The wonderful Rebecca Hall leads the film here. She plays Margaret, a single parent with a daughter who is ready to turn 18 in a couple of weeks. Her name is Abbie (The Sky is Everywhere’s Grace Kaufman), a young woman who feels suffocated by her mother. Rebecca is a hard worker and does not have time for a relationship. She is seeing someone, but it is hardly a romance. You would qualify this as a steady hook-up with her coworker, Peter (Michael Esper), that will eventually run its course. As the story progresses, it makes sense why she picks him. He is non-threatening and is easy to keep at arm’s length. That is because Roth’s ex-boyfriend, David (Luce’s Tim Roth), carries a horrifying secret from Margaret’s past. Roth’s David, forgive the pun, is a father figure you’ve never seen before.

Writer/director Andrew Semans’ (Nancy, Please) film has an uncommon power derived from Rebecca Hall’s magnificent turn. It is perhaps set to a blaze by one of the creepiest Tim Roth characters you will ever see. Watching Roth gently rubbing his belly like a prized tender possession made me think this was the role he was born to play. As Roth’s David slowly becomes more prevalent in the story, Hall’s portrayal gets darker and more complex. It is one of her finest performances.

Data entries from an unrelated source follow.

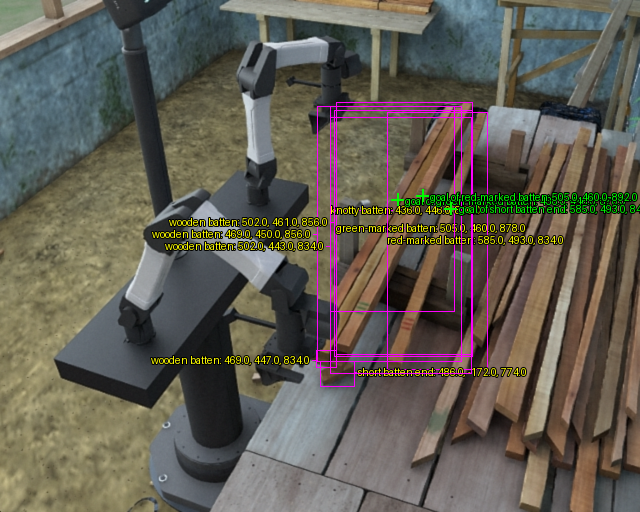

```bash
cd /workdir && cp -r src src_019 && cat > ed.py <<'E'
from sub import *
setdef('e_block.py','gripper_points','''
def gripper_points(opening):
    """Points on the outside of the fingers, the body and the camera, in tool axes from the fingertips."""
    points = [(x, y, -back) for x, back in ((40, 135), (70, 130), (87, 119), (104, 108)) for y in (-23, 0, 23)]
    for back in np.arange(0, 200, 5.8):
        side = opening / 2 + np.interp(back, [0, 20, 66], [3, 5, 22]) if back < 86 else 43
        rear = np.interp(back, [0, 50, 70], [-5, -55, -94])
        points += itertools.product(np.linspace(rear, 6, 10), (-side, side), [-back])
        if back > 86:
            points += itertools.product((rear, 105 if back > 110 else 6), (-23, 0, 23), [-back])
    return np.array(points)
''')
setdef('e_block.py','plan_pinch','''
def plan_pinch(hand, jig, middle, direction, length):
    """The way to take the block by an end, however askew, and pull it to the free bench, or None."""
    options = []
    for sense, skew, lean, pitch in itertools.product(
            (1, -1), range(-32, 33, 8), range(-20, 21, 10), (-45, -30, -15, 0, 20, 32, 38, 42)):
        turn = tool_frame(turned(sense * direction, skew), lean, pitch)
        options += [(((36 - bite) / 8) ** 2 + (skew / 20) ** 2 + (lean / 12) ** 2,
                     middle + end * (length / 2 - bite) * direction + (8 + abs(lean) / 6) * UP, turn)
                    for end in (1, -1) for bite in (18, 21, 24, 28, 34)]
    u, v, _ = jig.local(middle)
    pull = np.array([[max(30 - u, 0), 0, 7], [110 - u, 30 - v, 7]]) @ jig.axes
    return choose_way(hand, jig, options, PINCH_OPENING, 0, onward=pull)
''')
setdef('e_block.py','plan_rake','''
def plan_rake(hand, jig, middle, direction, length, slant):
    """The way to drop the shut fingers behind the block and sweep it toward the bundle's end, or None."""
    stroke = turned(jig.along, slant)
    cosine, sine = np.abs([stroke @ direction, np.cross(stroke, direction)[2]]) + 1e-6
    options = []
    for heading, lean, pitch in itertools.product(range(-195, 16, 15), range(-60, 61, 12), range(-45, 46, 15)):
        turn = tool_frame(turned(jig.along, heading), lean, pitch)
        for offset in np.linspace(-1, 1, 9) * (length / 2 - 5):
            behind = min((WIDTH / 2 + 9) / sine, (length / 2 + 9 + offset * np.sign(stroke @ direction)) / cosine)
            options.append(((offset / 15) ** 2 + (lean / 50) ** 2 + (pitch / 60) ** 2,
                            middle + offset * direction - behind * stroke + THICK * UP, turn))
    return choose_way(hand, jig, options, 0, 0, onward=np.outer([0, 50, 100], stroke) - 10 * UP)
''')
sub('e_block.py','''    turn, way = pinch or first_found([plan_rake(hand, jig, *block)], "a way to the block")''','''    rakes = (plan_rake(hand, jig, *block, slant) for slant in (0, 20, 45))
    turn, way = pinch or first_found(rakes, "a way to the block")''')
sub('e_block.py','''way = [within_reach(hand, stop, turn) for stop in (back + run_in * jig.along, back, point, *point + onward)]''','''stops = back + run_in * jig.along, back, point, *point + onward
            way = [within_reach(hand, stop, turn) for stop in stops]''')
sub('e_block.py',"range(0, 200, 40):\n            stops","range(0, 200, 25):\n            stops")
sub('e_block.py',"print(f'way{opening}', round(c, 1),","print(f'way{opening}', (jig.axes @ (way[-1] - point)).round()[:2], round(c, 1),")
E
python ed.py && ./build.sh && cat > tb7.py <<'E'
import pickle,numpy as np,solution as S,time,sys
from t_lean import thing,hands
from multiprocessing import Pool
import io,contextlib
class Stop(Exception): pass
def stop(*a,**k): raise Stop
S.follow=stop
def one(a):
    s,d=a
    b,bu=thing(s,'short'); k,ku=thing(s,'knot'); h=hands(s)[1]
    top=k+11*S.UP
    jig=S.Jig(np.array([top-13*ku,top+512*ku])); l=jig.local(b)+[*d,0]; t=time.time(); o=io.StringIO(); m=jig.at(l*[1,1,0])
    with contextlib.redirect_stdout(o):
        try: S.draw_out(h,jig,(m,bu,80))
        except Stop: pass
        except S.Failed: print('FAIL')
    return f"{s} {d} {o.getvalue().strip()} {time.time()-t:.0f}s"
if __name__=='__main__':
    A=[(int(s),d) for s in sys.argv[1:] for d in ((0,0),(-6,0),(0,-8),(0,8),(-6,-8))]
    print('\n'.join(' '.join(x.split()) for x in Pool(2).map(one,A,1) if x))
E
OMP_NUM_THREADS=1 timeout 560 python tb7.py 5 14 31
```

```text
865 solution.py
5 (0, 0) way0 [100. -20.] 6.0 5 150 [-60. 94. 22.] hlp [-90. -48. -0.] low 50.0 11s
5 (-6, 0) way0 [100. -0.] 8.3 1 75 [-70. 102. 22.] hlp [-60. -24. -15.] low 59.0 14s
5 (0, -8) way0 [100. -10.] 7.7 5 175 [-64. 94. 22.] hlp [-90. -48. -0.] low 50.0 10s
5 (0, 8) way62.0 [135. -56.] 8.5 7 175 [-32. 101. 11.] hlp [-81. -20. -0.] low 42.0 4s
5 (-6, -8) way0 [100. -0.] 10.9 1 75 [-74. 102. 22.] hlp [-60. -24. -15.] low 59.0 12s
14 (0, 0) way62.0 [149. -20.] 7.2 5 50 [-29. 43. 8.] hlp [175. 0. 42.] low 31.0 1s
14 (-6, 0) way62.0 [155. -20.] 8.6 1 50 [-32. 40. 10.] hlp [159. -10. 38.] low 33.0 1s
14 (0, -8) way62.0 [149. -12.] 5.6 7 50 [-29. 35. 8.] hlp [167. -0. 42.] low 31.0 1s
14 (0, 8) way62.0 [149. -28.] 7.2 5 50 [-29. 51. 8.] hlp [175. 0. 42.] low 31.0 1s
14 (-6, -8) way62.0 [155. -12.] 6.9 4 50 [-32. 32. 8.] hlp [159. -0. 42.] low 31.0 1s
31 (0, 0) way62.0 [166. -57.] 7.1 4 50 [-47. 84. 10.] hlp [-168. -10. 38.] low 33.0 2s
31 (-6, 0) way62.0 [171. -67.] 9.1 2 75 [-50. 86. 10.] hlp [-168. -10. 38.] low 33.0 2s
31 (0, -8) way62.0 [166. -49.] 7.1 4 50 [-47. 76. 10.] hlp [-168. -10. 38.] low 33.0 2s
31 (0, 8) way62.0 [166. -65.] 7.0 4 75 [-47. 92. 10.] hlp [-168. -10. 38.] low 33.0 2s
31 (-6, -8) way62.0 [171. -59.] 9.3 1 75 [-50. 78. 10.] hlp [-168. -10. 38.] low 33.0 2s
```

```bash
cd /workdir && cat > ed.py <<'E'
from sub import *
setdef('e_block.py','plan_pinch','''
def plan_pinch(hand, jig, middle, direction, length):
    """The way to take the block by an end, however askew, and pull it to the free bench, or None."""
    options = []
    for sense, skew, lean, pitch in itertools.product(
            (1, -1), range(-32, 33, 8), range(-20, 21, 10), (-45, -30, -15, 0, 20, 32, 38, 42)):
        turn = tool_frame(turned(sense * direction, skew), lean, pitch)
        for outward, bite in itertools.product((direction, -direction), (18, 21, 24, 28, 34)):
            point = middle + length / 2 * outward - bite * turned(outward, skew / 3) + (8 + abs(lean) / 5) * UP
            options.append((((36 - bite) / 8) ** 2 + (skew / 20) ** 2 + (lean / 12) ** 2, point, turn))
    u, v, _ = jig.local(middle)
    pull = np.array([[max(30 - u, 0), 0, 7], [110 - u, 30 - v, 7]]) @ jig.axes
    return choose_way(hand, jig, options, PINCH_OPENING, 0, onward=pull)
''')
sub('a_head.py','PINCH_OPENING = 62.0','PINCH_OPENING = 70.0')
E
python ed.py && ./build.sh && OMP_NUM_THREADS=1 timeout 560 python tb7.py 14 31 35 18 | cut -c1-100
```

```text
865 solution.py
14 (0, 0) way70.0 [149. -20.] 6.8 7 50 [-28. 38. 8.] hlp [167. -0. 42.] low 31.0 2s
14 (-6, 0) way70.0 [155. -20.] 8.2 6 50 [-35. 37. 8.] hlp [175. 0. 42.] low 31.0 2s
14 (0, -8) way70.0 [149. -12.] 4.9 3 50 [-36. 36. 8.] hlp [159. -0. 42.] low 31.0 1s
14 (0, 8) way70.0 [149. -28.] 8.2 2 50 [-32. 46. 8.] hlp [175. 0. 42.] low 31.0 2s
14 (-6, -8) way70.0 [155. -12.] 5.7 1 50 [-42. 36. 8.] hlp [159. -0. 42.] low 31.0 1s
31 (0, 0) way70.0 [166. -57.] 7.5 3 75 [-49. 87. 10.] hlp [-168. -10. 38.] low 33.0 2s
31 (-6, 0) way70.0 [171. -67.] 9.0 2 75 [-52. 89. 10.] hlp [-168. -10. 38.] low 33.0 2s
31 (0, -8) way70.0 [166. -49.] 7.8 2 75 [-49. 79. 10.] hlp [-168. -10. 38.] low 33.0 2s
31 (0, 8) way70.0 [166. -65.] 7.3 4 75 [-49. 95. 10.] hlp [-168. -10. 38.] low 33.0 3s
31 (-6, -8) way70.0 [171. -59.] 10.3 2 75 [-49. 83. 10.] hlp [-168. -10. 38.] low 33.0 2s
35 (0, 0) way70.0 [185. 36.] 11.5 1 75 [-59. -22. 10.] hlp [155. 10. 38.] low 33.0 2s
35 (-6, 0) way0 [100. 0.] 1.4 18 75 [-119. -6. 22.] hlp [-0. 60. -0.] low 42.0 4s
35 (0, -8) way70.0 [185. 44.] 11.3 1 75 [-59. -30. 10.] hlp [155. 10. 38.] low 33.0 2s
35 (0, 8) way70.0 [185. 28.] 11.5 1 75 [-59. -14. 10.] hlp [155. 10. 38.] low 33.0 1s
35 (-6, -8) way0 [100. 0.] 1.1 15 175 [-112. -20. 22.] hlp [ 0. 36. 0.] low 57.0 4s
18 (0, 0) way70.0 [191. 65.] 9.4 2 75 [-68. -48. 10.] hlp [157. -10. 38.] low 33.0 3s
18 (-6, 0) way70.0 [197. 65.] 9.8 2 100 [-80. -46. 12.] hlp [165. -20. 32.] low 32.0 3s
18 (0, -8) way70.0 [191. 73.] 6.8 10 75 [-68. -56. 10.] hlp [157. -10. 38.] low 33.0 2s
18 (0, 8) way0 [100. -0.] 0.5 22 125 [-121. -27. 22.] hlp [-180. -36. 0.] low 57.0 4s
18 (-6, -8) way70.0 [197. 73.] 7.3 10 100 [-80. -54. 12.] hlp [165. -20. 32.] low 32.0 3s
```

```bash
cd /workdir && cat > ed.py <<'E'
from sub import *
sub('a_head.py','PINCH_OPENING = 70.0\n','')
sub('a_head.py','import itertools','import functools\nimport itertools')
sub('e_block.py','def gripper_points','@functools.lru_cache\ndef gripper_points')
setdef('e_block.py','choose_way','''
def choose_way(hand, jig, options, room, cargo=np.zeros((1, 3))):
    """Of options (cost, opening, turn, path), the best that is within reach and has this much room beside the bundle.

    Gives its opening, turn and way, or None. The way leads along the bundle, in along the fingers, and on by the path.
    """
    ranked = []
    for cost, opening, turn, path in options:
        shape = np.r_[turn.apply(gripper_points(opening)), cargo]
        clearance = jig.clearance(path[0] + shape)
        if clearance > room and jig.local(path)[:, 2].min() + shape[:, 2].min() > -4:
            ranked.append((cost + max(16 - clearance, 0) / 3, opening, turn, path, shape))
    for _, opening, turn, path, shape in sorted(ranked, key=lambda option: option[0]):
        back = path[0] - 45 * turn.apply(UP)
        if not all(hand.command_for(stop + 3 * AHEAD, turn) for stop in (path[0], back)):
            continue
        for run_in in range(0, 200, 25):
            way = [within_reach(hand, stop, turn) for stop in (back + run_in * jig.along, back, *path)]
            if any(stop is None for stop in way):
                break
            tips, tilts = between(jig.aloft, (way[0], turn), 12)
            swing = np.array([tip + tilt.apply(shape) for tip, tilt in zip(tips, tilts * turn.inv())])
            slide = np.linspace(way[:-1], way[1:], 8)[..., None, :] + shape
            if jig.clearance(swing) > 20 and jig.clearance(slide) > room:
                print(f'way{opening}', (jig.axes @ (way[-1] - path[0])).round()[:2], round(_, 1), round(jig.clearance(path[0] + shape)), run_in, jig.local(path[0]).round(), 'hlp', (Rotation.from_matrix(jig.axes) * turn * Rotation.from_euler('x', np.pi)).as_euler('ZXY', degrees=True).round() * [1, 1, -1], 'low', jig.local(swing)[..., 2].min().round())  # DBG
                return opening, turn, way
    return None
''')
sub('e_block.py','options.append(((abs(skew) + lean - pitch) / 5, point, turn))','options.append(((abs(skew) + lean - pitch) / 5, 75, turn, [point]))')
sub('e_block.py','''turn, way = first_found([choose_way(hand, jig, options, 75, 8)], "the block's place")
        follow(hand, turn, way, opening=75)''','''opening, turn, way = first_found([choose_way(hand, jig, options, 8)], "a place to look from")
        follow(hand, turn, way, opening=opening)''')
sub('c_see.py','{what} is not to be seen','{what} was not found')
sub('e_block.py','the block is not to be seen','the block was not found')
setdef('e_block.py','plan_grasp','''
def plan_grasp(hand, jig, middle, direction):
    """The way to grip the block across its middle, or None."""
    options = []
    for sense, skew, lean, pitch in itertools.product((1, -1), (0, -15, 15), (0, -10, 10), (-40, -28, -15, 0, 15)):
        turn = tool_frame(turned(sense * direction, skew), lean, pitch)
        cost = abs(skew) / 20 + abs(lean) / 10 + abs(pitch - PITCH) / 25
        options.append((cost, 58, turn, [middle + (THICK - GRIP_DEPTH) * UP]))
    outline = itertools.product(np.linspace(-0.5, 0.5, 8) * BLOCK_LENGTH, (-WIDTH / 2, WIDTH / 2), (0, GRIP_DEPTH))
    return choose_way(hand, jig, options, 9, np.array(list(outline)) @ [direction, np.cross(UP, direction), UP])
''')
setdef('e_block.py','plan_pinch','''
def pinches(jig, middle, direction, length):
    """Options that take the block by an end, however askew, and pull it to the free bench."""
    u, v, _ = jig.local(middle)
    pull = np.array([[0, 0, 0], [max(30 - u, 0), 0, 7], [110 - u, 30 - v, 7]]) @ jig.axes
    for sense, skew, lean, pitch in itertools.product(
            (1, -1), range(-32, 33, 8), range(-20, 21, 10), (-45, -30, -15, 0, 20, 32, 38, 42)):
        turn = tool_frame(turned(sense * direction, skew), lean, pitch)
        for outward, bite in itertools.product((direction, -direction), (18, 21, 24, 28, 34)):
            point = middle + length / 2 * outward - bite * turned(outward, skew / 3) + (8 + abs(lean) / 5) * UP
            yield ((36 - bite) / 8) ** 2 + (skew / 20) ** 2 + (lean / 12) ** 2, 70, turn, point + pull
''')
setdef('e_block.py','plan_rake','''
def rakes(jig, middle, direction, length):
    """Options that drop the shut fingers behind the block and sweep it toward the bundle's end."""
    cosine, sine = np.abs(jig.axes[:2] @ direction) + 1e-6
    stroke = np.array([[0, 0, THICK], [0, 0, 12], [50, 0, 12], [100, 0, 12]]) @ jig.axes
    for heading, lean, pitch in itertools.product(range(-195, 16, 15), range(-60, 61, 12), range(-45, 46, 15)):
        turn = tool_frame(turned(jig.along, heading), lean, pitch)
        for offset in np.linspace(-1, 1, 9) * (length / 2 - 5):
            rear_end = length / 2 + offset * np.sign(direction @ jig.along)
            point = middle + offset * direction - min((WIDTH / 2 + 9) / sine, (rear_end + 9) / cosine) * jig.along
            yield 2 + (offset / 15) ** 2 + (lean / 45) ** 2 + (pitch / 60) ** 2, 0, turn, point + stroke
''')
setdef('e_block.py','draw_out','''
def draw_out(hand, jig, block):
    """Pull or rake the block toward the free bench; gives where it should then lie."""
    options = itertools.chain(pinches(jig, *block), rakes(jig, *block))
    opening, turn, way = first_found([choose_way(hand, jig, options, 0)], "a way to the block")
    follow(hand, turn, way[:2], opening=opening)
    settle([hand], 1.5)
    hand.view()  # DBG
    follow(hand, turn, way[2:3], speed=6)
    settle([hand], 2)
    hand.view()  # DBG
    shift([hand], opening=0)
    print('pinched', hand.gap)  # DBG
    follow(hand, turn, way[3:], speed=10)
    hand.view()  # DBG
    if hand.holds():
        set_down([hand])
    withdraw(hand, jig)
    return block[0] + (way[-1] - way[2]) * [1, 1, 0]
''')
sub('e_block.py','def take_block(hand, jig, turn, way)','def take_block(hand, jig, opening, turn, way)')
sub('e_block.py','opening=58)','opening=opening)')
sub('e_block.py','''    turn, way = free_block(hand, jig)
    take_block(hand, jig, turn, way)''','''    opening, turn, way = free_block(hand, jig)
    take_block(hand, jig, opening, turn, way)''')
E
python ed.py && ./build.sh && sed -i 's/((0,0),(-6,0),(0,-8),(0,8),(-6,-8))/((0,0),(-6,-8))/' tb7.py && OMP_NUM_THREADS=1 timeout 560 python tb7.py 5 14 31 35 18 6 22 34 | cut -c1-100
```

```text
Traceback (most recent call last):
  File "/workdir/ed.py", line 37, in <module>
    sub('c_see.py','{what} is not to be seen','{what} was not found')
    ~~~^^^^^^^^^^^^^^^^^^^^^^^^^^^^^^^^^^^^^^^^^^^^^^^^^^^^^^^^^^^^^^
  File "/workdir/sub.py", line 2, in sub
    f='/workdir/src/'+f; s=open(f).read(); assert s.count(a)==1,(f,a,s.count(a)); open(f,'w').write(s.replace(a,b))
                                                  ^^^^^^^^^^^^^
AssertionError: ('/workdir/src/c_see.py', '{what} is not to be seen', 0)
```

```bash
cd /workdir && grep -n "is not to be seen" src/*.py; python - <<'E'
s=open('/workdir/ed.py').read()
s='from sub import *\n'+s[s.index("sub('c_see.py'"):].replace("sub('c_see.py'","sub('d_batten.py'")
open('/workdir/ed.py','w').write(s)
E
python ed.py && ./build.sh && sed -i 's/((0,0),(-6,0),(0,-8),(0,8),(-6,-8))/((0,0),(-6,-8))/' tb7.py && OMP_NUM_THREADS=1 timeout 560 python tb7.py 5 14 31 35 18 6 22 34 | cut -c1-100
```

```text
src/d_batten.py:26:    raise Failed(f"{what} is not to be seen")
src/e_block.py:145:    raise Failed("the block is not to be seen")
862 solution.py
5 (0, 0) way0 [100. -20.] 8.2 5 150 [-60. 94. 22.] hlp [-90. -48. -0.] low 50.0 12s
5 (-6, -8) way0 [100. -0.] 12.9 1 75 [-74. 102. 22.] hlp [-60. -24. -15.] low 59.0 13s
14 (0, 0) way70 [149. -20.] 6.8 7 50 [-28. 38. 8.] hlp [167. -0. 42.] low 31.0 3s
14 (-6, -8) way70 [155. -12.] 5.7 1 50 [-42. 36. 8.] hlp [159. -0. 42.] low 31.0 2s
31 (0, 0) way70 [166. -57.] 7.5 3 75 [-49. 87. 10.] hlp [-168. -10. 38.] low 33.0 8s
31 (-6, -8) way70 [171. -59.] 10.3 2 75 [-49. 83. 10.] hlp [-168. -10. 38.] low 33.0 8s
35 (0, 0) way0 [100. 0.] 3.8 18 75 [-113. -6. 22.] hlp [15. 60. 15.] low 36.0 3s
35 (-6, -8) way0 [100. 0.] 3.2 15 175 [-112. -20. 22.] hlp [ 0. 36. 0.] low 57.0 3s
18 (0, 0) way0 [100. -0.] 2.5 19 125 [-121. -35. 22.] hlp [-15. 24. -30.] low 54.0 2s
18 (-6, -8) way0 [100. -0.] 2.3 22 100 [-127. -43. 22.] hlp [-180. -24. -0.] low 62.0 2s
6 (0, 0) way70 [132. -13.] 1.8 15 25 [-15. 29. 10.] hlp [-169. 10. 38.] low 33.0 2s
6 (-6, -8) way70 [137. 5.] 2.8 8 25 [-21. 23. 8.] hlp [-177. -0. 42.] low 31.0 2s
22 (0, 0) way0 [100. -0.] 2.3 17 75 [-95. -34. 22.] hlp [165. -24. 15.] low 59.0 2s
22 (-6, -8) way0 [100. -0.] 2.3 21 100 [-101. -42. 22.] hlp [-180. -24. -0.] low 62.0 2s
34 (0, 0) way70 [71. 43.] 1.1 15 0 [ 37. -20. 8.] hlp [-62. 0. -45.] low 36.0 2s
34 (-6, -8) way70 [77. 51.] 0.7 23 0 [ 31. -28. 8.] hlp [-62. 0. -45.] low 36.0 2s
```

I will not approach Semans’ script’s wicked, twisted, and dark tumbles to avoid spoilers, but this film is as thought-provoking as it is maddening. I will say that Resurrection is about empathy, even forgiveness, in its own perverse way. Take Roth’s character, who holds Margaret with such disdain at first, but he attempts to reach out by understanding her reservations. He wants her and their past to become whole again. David’s capricious nature becomes tender, echoing her concerns.

As enigmatic as Resurrection’s ending can be, Greek literature has a history where philosophers used what is happening in a central plot point to solve intellectual problems. For instance, the myth of how Zeus resurrected Dionysus. What problems of Hall’s Margaret is Semans trying to resolve? That is what is up for debate and intellectually makes his film so exciting.

So, Plato may have been right about the highest form of knowledge after all.